Después de cuatro años consecutivos en el grupo 3 de Segunda B en los filiales del Espanyol y Villarreal, firmó por el Granada B en la 2016/2017. Allí consiguió un octavo puesto y el récord goleador del filial nazarí en esta categoría. En ese año le dio tiempo, además, a debutar en Primera División de manera interna, tras hacerse cargo del primer equipo en la jornada 7 ante el Leganés tras la destitución de Paco Jémez. La temporada pasada, dejó los filiales para entrenar al UCAM Murcia, pero allí solo duró 14 jornadas.

Equipo aguerrido y competitivo
«Sé que vengo a un club grande del futbol español» L. Planagumà

“Sé que vengo a un club grande del fútbol español”, fueron sus primeras palabras tras aterrizar en Alicante. Reconoce que tuvo ofertas de otros equipos, pero que no dudó en ningún momento tras recibir la llamada de Javier Portillo. Este técnico se define como una persona trabajadora, que intenta estar cerca de la gente para conocerla, y admite que el club necesita unión, trabajo y valorar los pequeños detalles.

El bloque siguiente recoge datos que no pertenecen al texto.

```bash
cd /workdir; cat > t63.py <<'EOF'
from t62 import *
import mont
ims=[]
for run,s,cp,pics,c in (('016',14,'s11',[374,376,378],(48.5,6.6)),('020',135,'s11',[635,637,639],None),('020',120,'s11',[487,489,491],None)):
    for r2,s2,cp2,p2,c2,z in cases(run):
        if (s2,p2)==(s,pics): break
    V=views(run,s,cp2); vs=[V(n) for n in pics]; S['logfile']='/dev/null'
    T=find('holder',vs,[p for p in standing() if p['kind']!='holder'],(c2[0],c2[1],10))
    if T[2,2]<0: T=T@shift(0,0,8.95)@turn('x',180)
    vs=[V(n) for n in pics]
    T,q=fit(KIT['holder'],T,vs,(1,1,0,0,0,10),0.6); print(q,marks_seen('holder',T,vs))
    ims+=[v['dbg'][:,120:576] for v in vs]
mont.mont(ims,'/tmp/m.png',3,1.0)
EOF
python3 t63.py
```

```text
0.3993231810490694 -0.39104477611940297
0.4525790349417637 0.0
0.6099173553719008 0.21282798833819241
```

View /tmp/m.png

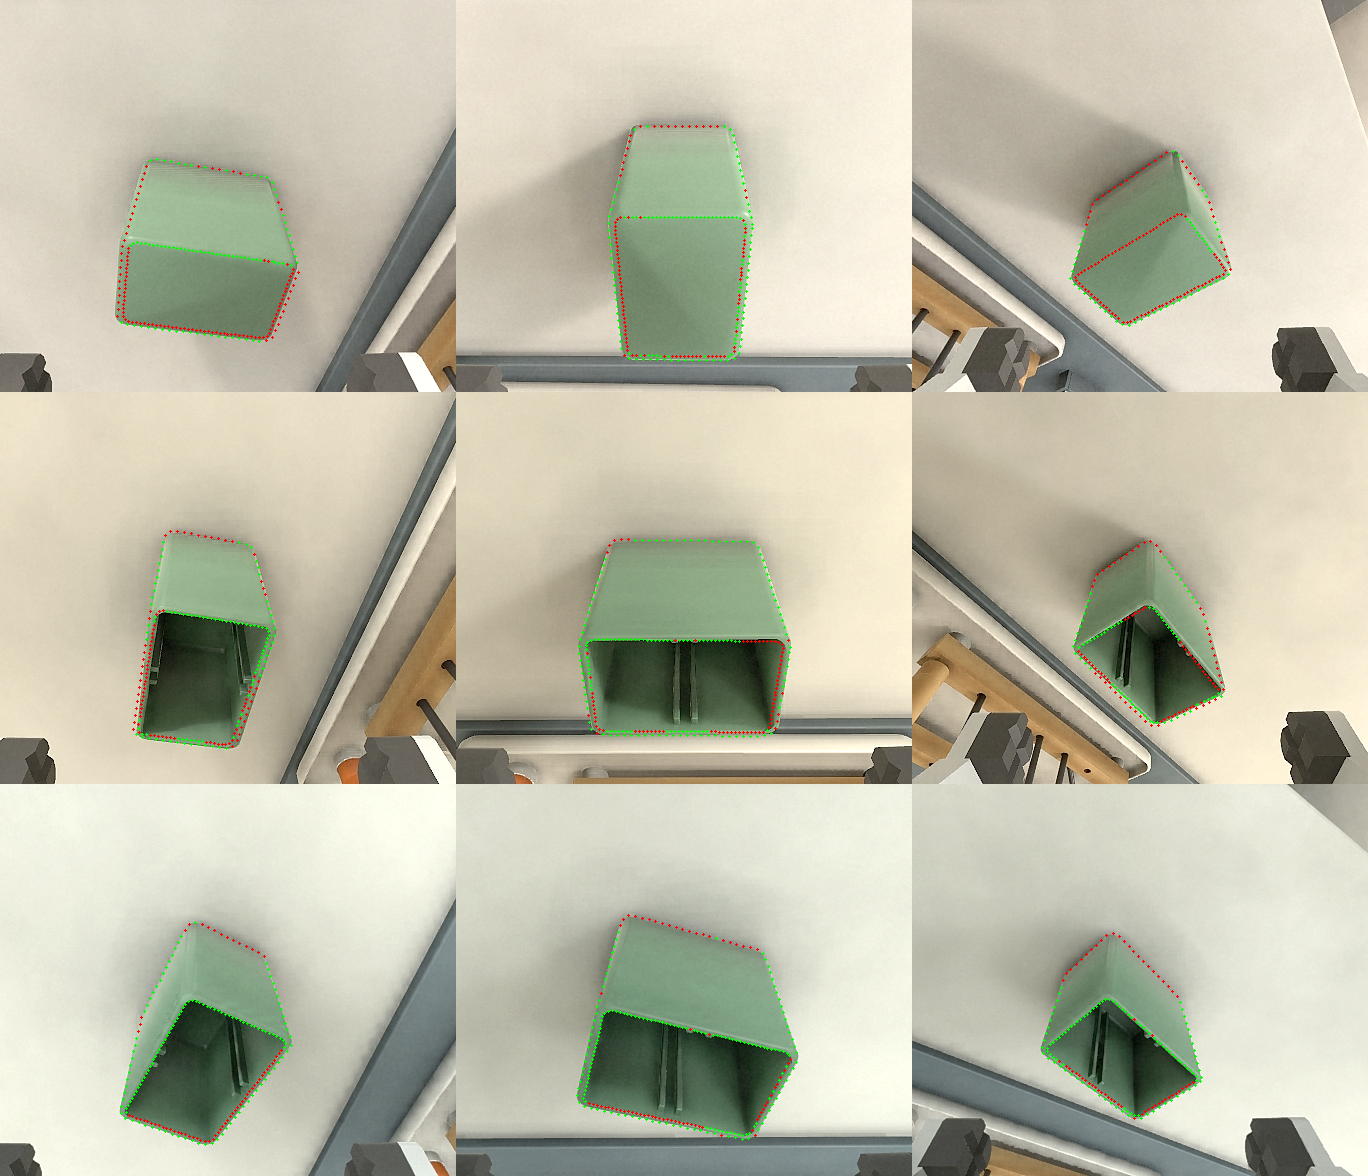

Sobre el estilo de juego que tratará de implementar en el Hércules, el nuevo entrenador blanquiazul aseguró que “vamos a tratar de ser un equipo competitivo, ser protagonistas tanto dentro como fuera de casa”. La clave, según el catalán, generar hábitos en los entrenamientos. “Tenemos que ser un equipo aguerrido, comprometido, exigente y dominador”, sentenció en su presentación.

Objetivos

En primer lugar, Planagumà, junto a Javier Portillo, tienen la tarea por delante de confeccionar una plantilla competitiva para conseguir, como mínimo, la clasificación para el playoff. Esta temporada tanto el Mallorca como el Elche han ascendido de categoría, por lo que el nivel de exigencia puede ser algo inferior a la temporada pasada. Además, no habrá rivales con campos de césped artificial por lo que, en ese sentido, es una noticia que podría beneficiar a los alicantinos. Otro de los aspectos positivos es que habrá hasta siete filiales, equipos que conoce a la perfección.

Conseguir una regularidad en el Rico Pérez es otro de los objetivos marcados a fuego para Planagumà, después de dos temporadas consecutivas con unos pobres números en el coliseo blanquiazul. Por otro lado, otro de sus deberes será el volver a ilusionar a una afición que, en los últimos años, ha sufrido más penas que glorias. Su propuesta futbolística y los resultados serán clave.